- Born: February 21, 1991 Dallas, Texas, USA
- Education: University of Tokyo
- Occupations: Writer; lawyer;
- Writing career
- Genre: Mystery fiction
- Notable works: My Ex-Boyfriend's Last Will and Testament; Guardian of the Market;

= Hotate Shinkawa =

Japanese writer

Hotate Shinkawa (新川 帆立, Shinkawa Hotate) is a Japanese writer, lawyer, and former professional mahjong player. Her first mystery novel, My Ex-Boyfriend's Last Will and Testament, won the This Mystery is Amazing! Grand Prize and was adapted for television by Fuji TV. Her followup novel, Guardian of the Market, was also adapted for television.

== Early life and education ==

Shinkawa was born in the United States in Dallas, Texas, but her family moved back to Japan when she was 6 months old. She spent her childhood in Miyazaki, then moved to Tsuchiura in Ibaraki Prefecture, where she attended high school. In high school she took up the game of Go, eventually participating in Japan's national high school Go tournament. As a high school student, Shinkawa had aspirations to become a novelist, but decided to pursue a stable professional career until she could write for a living.

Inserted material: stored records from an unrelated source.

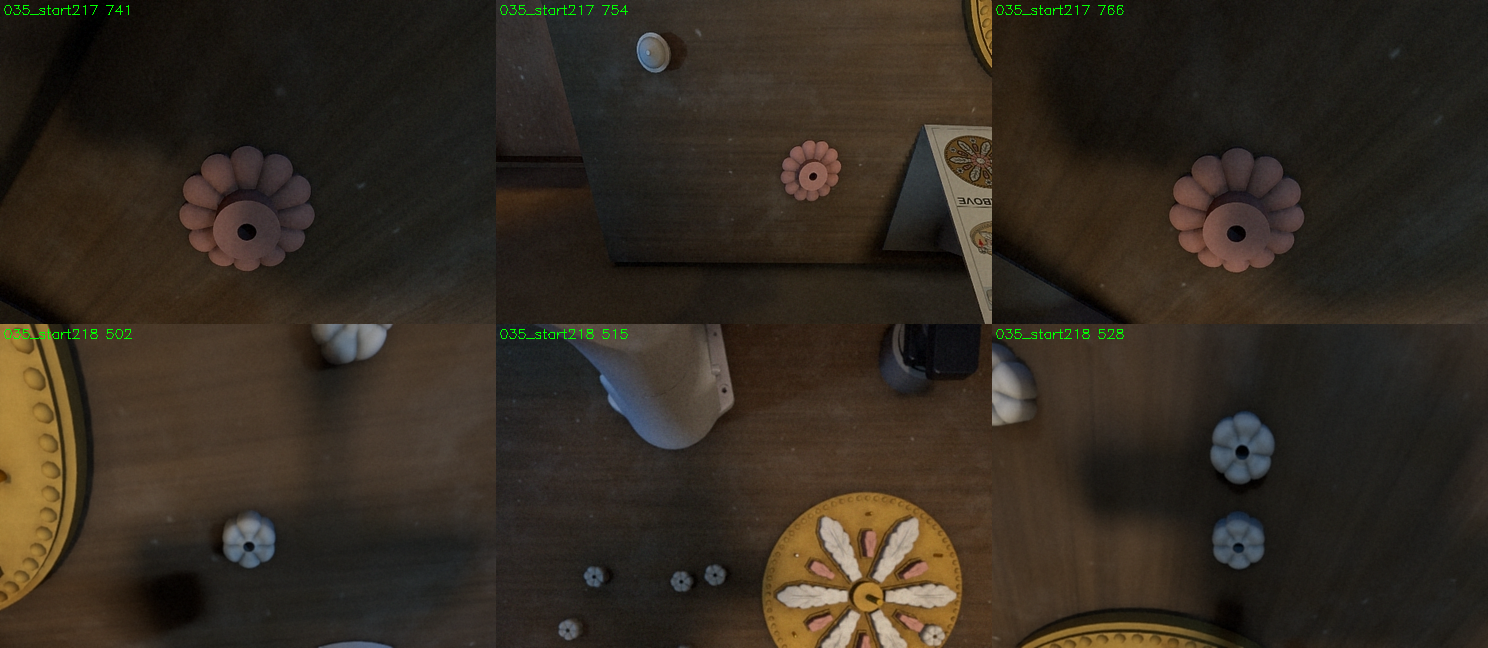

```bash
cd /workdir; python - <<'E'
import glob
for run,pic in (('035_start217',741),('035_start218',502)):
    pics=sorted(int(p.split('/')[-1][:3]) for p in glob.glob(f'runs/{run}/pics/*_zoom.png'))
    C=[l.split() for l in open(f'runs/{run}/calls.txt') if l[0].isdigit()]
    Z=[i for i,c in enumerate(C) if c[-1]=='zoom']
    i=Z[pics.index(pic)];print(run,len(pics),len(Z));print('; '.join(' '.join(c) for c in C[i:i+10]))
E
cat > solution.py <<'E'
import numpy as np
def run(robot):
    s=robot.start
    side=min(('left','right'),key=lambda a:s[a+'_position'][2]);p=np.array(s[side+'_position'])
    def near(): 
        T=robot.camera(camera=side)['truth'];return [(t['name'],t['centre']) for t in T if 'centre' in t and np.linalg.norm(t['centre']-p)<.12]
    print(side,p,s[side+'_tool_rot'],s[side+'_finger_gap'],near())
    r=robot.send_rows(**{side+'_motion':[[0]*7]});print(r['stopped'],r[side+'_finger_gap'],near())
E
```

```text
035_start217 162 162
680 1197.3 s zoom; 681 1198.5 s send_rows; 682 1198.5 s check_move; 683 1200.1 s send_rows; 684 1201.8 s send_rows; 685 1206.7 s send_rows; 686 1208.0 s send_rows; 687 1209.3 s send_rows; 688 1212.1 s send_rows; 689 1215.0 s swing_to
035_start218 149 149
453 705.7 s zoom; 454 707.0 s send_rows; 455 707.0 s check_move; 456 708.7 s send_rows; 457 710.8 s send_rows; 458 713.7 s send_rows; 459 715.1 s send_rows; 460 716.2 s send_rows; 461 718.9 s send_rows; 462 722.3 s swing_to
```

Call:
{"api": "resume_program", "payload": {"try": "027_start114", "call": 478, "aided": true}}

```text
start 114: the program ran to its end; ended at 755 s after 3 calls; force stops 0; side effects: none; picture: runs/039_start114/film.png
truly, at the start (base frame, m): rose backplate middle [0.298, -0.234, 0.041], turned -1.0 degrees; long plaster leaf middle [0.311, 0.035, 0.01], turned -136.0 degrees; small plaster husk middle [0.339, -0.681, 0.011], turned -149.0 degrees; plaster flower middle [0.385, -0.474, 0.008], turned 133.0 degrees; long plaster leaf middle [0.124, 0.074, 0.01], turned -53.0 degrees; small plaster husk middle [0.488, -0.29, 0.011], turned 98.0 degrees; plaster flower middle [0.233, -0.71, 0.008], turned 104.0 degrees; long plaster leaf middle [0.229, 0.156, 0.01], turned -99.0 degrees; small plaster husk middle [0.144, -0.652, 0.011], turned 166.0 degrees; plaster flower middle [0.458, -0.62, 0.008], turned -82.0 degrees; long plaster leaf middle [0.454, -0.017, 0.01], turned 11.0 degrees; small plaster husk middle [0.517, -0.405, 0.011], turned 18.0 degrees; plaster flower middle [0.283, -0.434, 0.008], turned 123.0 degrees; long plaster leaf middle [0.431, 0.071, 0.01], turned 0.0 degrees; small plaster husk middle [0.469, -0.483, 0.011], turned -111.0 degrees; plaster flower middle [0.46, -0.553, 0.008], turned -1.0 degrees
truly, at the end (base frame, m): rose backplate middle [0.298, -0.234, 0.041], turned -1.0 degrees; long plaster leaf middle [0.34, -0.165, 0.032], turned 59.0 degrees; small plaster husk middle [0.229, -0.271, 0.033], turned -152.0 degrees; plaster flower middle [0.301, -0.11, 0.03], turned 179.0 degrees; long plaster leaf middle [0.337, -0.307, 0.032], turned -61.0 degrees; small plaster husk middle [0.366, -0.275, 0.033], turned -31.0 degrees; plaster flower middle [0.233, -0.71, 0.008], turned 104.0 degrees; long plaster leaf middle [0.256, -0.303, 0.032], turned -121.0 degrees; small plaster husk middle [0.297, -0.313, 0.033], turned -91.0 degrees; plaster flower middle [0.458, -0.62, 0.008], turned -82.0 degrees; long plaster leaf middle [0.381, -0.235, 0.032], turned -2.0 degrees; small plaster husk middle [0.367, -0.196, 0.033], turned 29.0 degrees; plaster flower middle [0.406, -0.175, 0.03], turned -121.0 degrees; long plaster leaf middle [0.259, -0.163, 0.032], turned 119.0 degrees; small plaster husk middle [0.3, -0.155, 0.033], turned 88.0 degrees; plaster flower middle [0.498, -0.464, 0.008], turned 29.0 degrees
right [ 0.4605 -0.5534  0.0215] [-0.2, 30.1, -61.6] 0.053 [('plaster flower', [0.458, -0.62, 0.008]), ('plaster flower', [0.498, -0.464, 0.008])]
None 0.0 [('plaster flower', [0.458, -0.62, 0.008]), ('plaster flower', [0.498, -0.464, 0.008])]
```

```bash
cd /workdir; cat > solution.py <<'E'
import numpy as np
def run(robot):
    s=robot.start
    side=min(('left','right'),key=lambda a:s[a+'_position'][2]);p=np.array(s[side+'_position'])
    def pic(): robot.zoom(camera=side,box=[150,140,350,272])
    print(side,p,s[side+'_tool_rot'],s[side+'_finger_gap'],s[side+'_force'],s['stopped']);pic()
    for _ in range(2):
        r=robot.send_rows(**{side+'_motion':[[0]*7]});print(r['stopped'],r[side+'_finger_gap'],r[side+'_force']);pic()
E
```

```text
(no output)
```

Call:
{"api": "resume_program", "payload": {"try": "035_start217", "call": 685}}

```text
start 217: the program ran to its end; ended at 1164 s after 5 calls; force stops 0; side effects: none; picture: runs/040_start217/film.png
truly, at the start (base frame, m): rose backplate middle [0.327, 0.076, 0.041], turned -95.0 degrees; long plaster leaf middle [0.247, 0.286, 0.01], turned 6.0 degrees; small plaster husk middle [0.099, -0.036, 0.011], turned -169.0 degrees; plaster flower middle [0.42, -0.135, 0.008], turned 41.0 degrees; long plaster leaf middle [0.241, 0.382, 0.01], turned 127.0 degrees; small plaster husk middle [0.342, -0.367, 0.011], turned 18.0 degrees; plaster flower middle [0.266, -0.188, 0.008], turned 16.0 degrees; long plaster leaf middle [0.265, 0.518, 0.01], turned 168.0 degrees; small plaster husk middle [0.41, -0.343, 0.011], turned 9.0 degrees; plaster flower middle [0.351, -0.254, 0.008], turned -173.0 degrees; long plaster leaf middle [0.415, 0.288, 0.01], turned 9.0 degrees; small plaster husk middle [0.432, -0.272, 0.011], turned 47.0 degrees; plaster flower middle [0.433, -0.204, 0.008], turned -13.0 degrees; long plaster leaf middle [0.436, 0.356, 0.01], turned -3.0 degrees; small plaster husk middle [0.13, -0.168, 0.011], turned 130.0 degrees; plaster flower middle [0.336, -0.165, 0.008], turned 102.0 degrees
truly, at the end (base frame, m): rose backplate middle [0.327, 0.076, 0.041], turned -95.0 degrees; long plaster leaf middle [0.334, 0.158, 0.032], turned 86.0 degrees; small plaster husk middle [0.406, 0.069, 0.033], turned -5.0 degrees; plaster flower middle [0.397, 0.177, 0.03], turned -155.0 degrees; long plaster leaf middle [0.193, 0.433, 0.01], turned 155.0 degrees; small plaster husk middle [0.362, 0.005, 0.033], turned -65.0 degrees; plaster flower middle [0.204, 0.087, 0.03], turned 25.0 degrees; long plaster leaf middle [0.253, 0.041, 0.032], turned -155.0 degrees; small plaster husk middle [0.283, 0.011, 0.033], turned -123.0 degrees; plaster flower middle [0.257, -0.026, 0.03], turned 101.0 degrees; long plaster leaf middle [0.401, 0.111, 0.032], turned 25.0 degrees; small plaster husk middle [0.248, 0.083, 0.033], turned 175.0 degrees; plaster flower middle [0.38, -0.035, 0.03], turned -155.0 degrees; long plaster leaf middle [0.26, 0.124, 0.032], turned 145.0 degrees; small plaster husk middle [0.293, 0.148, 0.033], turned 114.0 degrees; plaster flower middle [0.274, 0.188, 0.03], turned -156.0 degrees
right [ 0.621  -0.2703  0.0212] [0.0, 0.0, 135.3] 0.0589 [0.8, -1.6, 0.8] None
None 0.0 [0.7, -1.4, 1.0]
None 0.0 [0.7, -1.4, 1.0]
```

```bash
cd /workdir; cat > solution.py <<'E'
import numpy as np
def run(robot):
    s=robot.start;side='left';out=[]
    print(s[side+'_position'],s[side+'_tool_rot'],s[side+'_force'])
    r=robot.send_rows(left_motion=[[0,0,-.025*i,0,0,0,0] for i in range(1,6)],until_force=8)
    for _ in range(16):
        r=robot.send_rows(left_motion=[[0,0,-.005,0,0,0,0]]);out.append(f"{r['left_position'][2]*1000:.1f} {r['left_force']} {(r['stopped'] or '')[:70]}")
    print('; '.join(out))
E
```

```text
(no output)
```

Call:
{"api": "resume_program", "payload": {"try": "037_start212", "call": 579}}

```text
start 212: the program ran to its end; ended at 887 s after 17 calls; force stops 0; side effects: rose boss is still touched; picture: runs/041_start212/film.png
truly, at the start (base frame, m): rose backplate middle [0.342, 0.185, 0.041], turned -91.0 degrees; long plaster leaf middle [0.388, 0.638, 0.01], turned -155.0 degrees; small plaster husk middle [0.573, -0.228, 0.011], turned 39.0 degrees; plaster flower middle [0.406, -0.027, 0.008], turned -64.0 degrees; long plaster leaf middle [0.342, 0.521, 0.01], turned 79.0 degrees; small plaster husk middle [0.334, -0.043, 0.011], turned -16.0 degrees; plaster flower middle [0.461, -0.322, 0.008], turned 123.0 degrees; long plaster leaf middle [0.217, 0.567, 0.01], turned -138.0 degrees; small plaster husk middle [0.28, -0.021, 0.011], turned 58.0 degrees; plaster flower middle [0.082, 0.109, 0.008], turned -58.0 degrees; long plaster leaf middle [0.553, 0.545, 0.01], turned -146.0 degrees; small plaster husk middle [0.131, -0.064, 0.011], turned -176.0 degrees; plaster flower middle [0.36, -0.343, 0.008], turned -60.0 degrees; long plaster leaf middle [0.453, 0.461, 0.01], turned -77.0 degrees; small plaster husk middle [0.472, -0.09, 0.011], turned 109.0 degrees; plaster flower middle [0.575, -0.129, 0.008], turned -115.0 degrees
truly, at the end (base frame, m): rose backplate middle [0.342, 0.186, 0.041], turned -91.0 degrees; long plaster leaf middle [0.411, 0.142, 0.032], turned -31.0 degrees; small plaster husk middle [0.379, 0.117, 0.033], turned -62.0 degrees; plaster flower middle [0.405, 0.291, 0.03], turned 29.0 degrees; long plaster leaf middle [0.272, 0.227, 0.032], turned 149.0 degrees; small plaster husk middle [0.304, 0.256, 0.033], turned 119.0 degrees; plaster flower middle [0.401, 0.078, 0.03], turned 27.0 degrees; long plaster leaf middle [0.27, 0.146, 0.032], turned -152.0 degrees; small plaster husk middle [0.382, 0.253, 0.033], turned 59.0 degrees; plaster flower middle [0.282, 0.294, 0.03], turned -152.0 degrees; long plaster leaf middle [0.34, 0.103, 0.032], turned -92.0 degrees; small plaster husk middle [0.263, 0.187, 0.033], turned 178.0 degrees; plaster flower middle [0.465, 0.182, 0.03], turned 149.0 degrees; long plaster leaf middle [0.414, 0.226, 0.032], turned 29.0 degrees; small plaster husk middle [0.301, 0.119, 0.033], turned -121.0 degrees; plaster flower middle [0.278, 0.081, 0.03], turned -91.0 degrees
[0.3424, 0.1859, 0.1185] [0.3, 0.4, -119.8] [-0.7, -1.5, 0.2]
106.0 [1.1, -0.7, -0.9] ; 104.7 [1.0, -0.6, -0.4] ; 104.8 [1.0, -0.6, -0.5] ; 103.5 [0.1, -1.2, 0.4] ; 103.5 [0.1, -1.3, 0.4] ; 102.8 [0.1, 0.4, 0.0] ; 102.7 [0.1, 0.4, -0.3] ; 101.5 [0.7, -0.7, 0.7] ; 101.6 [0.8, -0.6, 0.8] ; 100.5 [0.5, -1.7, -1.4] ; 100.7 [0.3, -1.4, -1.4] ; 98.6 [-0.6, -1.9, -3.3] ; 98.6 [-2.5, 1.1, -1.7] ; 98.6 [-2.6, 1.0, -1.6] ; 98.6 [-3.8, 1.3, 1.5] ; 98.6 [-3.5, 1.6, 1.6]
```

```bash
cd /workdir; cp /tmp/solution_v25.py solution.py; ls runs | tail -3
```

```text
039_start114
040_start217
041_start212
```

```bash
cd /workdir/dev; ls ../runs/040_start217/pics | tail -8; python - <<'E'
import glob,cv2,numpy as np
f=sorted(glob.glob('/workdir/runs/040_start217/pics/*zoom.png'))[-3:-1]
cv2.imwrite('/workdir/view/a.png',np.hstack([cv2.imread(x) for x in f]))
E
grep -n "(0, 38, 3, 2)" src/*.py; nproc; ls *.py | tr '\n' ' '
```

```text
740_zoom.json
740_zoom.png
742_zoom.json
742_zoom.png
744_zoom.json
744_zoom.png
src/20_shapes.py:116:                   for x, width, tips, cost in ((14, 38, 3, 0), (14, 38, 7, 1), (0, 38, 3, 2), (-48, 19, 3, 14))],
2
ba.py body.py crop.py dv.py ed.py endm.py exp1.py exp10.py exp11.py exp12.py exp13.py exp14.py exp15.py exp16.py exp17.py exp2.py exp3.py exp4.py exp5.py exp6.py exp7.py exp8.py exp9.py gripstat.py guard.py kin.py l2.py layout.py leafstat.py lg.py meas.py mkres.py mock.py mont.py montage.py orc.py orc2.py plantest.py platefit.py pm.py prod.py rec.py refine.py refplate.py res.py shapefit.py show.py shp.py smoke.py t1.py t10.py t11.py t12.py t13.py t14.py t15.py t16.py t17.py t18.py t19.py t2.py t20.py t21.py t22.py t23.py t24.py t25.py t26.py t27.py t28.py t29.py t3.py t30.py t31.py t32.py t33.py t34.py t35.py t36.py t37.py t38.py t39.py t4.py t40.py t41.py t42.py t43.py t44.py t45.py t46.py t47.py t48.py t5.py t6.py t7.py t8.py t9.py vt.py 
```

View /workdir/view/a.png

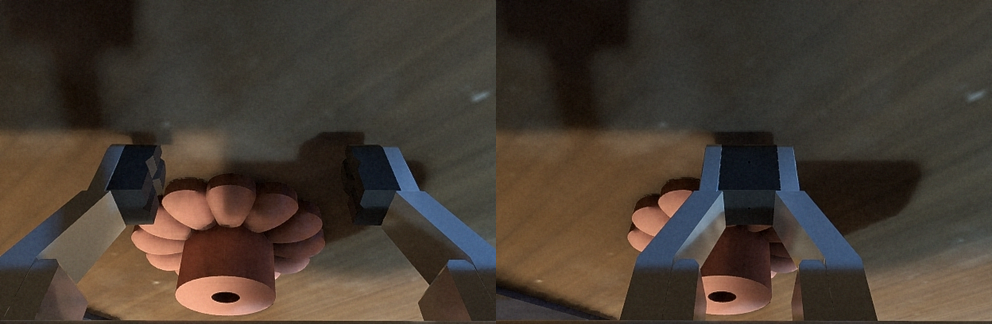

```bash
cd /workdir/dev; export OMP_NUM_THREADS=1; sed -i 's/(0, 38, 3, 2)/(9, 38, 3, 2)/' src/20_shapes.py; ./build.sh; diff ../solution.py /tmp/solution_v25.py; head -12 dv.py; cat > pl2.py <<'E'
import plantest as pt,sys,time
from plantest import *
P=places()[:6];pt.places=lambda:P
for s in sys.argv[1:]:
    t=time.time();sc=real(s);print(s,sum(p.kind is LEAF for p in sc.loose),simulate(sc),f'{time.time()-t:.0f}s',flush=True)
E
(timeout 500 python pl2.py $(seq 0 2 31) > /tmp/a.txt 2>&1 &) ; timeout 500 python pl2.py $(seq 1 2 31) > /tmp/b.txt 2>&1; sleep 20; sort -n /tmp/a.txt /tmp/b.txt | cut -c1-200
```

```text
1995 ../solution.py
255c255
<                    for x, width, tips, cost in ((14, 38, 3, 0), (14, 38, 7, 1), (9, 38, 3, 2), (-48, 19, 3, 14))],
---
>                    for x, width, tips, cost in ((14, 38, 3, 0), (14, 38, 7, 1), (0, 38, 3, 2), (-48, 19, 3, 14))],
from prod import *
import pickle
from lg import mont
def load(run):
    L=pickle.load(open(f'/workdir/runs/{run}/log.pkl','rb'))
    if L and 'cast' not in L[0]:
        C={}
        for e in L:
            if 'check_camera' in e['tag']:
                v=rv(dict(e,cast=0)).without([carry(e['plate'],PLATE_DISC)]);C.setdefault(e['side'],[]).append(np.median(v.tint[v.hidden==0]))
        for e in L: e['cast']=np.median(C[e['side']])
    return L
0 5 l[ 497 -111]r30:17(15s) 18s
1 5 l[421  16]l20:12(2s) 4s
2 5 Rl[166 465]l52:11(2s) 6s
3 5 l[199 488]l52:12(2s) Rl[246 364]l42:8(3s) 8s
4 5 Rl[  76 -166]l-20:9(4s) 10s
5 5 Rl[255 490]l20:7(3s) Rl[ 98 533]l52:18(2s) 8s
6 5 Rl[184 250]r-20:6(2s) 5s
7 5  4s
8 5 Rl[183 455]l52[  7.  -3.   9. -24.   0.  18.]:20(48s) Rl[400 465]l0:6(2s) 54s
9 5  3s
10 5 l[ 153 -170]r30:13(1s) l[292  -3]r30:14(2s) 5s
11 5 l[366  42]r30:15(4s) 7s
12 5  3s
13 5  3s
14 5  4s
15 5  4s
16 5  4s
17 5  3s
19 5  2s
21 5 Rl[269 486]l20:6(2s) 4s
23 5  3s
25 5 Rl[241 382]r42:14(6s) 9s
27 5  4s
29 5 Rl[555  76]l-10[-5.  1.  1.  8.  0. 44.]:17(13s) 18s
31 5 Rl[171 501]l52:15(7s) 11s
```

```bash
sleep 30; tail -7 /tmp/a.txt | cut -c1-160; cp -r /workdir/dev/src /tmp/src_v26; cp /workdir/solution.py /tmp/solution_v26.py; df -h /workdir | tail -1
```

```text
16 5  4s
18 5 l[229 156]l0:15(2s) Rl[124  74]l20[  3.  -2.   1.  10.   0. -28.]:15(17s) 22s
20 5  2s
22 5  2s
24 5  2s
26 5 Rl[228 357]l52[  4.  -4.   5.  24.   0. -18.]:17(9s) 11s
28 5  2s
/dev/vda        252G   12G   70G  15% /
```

Originally Shinkawa was on the path to becoming a physician, but after passing the science entrance exam at the University of Tokyo on the second try, she changed her focus and transferred to the literature track, where she became interested in studying law after taking a particularly interesting seminar course. While working a part-time job at a mahjong parlor as an undergraduate at the University of Tokyo, Shinkawa became interested in the game and developed her skill enough to become a professional player. She continued her professional mahjong career while attending law school at the University of Tokyo, and during her first legal internship. She passed the bar exam at the age of 24.

== Career ==

Shinkawa worked as an attorney at a law firm after graduating, but drove herself to exhaustion and collapse through excessive overtime. She quit her law firm job at the age of 26, switched to a corporate job doing legal work, and took a novel-writing class. Driven by frustrations about gender inequalities experienced in the legal workplace, she wrote My Boyfriend's Last Will and Testament, a story about a woman lawyer in her late 20s named Reiko Kenmochi whose boyfriend dies and leaves a will specifying that his murderer should inherit his estate. She based the main character on herself, drawing on details from her own workplace, and wrote the book in about three weeks.

My Boyfriend's Last Will and Testament won the 2020 This Mystery is Amazing! Grand Prize, which is a juried competitive award for mystery novels that comes with a ¥12,000,000 monetary award. The book sold over 180,000 copies in the first month of release. In a review for the Asahi Shimbun, the critic Abe Kashou noted that while the solution of the mystery depended on specialist legal knowledge, the story's narrative elements had universal appeal. Writing for Da Vinci, reviewer Minami Asatō wrote that the "money-loving" Reiko was an "intense" main character, and that the story was one of the most exciting she had read in a long time.

Shinkawa's followup novel Guardian of the Market, a story about a Fair Trade Commission investigator looking into price collusion in the wedding industry, was published in 2022 by Kodansha. That same year, both My Ex-Boyfriend's Last Will and Testament and Guardian of the Market were adapted for television. My Ex-Boyfriend's Last Will and Testament was adapted into a Fuji TV series of the same name, starring Haruka Ayase as Reiko Kenmochi, that aired in spring 2022. Guardian of the Market was adapted into a Fuji TV series of the same name, starring Kentaro Sakaguchi and Anne Watanabe, that aired in fall 2022.

== Personal life ==
Shinkawa has a long-term domestic partner, but has not officially registered the marriage because it would legally require changing her name, which she opposes.